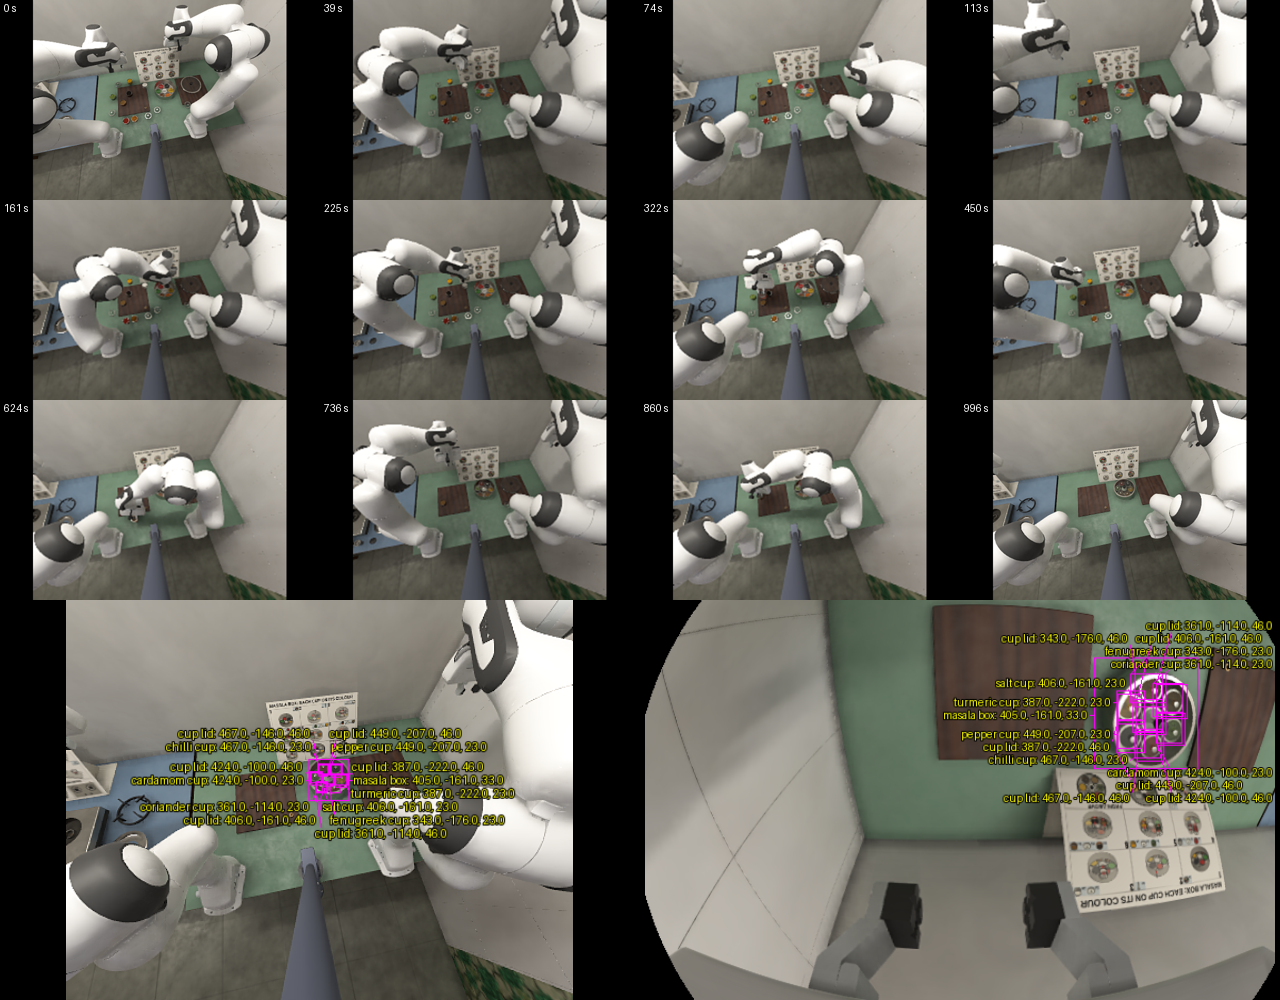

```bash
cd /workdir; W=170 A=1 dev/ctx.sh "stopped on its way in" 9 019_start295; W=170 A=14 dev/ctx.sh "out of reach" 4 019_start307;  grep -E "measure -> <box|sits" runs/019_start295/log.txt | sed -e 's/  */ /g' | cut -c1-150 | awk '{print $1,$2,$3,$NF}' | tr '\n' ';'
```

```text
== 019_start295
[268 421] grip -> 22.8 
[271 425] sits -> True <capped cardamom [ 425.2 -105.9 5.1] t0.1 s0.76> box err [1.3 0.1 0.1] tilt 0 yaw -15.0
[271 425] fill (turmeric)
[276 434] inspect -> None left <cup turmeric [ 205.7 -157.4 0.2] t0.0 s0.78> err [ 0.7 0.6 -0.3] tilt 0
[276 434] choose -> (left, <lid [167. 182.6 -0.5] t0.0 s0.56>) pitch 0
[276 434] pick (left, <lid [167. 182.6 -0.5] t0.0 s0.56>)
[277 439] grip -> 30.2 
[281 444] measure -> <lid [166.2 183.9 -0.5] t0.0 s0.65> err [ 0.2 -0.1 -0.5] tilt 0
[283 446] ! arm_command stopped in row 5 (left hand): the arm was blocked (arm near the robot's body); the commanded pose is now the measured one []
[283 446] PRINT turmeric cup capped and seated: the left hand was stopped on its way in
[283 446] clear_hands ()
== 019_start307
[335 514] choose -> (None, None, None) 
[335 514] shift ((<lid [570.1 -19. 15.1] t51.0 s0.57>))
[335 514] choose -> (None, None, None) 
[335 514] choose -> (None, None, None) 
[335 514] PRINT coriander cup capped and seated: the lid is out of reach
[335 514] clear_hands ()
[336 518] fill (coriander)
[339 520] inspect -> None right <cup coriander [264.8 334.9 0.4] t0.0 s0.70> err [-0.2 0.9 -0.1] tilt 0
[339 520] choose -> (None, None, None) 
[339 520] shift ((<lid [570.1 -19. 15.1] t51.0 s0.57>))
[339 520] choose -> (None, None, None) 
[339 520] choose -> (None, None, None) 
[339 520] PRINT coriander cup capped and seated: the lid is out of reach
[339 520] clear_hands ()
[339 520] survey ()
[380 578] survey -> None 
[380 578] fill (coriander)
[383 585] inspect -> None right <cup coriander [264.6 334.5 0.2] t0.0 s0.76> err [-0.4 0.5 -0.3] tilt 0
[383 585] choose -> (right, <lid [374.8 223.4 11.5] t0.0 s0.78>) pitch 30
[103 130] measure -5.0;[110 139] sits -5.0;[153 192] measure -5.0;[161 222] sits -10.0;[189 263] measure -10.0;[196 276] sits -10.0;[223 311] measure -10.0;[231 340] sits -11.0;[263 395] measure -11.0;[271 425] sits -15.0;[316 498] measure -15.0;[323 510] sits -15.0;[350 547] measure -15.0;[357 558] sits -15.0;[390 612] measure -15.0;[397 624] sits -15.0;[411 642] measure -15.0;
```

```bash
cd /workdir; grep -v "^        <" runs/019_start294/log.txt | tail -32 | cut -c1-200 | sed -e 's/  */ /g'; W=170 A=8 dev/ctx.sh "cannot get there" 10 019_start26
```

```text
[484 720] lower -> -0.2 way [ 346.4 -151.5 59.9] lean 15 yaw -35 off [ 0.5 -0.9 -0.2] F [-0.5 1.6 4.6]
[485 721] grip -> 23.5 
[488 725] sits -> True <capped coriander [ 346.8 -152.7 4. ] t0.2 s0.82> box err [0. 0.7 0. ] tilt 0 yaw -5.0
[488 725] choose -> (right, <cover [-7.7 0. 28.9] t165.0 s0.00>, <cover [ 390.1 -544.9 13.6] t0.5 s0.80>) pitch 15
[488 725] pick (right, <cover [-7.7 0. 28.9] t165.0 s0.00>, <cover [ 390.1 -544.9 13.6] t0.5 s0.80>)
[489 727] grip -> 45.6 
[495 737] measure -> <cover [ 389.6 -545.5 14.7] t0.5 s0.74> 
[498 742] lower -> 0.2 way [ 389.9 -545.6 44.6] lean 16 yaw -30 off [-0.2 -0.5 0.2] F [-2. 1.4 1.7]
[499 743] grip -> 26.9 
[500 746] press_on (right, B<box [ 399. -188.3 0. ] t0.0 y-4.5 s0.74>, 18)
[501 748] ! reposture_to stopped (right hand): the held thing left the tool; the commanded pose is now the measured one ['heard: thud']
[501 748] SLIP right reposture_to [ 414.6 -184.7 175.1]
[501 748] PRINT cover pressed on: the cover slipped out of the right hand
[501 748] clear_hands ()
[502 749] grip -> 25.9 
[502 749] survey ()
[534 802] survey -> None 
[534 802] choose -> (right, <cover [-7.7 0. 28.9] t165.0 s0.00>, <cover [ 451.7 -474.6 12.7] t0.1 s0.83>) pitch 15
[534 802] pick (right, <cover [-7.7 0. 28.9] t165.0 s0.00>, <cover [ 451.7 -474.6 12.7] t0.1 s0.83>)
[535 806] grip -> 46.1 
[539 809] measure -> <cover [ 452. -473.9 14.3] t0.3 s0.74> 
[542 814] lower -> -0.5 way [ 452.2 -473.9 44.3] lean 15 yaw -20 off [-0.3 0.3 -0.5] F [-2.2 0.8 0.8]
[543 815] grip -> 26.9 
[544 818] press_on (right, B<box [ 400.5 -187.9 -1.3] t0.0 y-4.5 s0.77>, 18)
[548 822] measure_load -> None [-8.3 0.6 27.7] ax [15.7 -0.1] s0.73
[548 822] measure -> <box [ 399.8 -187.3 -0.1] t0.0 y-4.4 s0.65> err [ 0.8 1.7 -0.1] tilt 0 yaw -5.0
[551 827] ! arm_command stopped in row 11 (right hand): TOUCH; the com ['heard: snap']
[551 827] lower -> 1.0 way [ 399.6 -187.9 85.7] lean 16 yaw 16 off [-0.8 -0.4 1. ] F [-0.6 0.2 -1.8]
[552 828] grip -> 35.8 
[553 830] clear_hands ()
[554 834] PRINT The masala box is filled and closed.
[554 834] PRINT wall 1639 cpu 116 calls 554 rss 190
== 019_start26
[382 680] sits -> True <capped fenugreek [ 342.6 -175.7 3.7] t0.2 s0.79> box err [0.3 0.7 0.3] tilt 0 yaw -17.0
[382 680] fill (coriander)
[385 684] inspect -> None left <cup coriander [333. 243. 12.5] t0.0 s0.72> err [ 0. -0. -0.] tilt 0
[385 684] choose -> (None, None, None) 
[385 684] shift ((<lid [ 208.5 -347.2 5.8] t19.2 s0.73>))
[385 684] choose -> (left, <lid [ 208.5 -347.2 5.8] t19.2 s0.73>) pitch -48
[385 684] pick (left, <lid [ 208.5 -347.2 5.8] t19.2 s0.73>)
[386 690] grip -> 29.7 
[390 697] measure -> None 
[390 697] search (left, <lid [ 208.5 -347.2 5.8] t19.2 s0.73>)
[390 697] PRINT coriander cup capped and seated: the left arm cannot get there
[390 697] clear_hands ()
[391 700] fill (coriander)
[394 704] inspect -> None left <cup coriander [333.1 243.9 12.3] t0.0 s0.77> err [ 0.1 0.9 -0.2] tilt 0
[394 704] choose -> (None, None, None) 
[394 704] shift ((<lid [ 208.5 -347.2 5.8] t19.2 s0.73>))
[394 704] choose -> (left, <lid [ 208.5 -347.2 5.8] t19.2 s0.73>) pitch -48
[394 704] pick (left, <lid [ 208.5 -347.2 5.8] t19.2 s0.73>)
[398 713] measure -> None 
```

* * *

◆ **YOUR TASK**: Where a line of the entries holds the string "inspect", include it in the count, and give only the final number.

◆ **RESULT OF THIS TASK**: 5